IX – Ao fixar jurisprudência no sentido de que “Não há lugar a convite ao assistente para aperfeiçoar o requerimento de abertura de instrução, apresentado nos “termos do ‘artigo 287”, n.° 2, do Código de Processo Penal, quando for omisso relativamente à narração sintética dos factos que fundamentam a aplicação de uma pena ao arguido”- Acórdão n.° 7/2005, do S.T.J., publicado no D.R. 1ª série de 04.11.2005 – o STJ também quis consagrar “ (...) o dever do juiz não se intrometer na delimitação do objecto da acusação no sentido de o alterar ou completar, directamente ou por convite ao aperfeiçoamento”, como já fora reconhecido pelo Ac. do STJ de 02.10.2003 (proc. n.º 2608/03-3ª SASTJ, 74, 149 – e, mais tarde, pelo Ac. da RP, de 4/10.2006 (CJ, IV, 200).

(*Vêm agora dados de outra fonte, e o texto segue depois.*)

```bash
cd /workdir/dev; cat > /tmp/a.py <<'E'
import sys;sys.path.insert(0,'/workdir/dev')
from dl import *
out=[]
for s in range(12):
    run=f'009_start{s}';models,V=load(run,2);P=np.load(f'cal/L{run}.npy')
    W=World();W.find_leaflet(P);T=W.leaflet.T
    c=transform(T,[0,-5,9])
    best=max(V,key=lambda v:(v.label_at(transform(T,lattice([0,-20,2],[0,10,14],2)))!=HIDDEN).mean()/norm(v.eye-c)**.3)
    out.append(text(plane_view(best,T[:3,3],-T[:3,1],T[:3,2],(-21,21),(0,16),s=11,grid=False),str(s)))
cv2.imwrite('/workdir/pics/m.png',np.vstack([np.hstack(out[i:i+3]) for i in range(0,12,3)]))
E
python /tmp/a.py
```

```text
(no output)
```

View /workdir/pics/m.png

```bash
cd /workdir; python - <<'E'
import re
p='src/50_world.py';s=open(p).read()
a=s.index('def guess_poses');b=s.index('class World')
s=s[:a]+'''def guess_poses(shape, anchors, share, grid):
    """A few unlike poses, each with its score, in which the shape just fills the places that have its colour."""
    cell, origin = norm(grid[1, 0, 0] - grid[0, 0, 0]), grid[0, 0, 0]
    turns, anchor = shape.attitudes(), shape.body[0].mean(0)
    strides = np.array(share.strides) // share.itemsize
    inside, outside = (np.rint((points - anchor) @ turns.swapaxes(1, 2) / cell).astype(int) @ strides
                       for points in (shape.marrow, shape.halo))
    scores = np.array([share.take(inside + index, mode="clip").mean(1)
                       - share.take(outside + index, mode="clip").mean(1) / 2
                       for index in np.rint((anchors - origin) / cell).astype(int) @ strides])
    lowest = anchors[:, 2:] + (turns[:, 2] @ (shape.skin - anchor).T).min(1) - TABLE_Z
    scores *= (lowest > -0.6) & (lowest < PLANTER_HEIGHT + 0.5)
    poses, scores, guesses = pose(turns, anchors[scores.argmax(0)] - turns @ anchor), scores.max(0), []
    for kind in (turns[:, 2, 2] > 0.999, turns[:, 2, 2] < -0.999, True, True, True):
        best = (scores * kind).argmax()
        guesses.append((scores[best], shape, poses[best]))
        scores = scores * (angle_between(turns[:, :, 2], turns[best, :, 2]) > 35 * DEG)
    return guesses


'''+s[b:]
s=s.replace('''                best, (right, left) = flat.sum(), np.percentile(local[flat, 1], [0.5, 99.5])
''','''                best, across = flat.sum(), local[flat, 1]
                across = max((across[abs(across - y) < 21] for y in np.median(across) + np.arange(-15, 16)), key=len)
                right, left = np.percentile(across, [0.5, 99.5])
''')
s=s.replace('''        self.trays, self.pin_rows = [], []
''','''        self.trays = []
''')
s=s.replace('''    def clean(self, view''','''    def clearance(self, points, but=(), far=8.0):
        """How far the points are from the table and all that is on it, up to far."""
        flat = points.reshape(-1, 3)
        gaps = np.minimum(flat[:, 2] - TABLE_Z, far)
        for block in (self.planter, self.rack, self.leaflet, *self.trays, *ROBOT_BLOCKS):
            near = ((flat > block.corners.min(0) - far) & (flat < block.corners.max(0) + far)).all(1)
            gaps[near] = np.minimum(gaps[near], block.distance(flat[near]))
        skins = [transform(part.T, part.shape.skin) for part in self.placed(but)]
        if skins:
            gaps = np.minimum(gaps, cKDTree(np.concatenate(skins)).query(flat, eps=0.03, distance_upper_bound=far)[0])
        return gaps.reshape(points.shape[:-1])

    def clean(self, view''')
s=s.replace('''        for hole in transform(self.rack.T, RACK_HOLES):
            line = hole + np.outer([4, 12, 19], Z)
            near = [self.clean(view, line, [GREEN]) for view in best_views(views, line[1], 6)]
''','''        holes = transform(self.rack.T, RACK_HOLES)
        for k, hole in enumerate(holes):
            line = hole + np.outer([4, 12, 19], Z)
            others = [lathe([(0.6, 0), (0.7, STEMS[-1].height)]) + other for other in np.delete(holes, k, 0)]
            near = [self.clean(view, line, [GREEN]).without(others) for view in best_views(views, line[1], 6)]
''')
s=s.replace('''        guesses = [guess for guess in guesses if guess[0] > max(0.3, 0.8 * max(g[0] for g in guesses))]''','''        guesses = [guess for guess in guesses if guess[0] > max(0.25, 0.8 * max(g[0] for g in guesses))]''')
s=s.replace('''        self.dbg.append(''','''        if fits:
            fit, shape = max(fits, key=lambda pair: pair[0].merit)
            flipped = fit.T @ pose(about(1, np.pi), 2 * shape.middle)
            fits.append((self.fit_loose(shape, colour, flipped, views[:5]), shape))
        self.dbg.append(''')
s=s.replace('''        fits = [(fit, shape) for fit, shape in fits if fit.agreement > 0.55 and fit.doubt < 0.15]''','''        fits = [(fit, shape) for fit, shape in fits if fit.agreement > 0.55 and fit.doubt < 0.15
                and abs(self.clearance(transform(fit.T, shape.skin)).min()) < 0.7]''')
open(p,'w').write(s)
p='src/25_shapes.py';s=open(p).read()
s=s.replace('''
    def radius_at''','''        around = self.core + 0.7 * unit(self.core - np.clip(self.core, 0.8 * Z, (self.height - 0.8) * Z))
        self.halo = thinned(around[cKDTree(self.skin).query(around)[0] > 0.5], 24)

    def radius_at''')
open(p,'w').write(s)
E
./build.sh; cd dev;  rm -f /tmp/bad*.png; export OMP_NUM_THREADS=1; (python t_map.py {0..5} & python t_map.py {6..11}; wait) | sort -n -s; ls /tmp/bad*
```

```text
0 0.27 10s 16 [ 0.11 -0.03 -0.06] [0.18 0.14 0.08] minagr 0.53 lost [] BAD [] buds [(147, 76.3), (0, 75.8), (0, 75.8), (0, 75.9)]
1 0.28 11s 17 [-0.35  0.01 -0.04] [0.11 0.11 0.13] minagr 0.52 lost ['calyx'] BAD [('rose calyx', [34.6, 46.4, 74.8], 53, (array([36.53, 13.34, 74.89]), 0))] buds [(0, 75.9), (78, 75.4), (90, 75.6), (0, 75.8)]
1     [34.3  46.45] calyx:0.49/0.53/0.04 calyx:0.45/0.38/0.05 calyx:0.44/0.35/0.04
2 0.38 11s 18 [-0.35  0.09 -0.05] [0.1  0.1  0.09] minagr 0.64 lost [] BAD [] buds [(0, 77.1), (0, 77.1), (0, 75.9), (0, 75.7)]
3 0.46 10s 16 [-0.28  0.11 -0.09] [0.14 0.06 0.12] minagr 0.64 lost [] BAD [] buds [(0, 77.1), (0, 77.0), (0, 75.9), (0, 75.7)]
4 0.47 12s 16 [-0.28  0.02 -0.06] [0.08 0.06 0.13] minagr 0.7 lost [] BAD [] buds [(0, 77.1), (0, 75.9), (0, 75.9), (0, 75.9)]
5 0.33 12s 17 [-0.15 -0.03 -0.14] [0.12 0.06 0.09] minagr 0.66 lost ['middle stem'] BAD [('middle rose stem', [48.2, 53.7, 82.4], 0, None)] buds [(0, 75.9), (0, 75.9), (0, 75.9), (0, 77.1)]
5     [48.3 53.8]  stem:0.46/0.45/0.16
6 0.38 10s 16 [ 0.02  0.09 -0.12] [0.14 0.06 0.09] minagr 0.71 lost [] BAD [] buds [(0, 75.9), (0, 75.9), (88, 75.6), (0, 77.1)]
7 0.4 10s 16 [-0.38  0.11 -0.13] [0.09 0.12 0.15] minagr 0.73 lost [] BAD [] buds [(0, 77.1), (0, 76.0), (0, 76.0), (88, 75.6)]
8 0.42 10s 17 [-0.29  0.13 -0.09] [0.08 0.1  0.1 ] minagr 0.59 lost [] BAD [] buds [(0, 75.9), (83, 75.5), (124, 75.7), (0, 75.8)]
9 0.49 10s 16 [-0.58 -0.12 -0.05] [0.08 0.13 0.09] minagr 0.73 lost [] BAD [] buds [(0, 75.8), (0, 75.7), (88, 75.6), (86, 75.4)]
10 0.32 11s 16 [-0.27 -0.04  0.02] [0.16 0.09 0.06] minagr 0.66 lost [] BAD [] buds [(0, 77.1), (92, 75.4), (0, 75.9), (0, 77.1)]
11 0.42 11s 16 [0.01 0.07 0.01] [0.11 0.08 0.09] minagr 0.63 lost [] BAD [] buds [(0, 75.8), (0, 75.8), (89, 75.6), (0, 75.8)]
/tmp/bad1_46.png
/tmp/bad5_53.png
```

X – Não é legalmente admissível admissível ao juiz ordenar qualquer convite ao aperfeiçoamento ou correcção de uma acusação, formal ou substancialmente deficiente. Na verdade, no nosso actual sistema, e acordo com o n.º 5 do art.º 32°da Constituição da República, o processo criminal tem estrutura acusatória, estando a audiência de julgamento e os actos instrutórios que a lei determinar subordinados ao princípio do contraditório. Essa estrutura acusatória importa uma clara separação entre os órgãos da acusação e do julgamento e, num processo penal de estrutura acusatória, a entidade que acusa e sustenta a acusação é diferente da entidade que julga, e tendo presente que a peça processual por excelência da...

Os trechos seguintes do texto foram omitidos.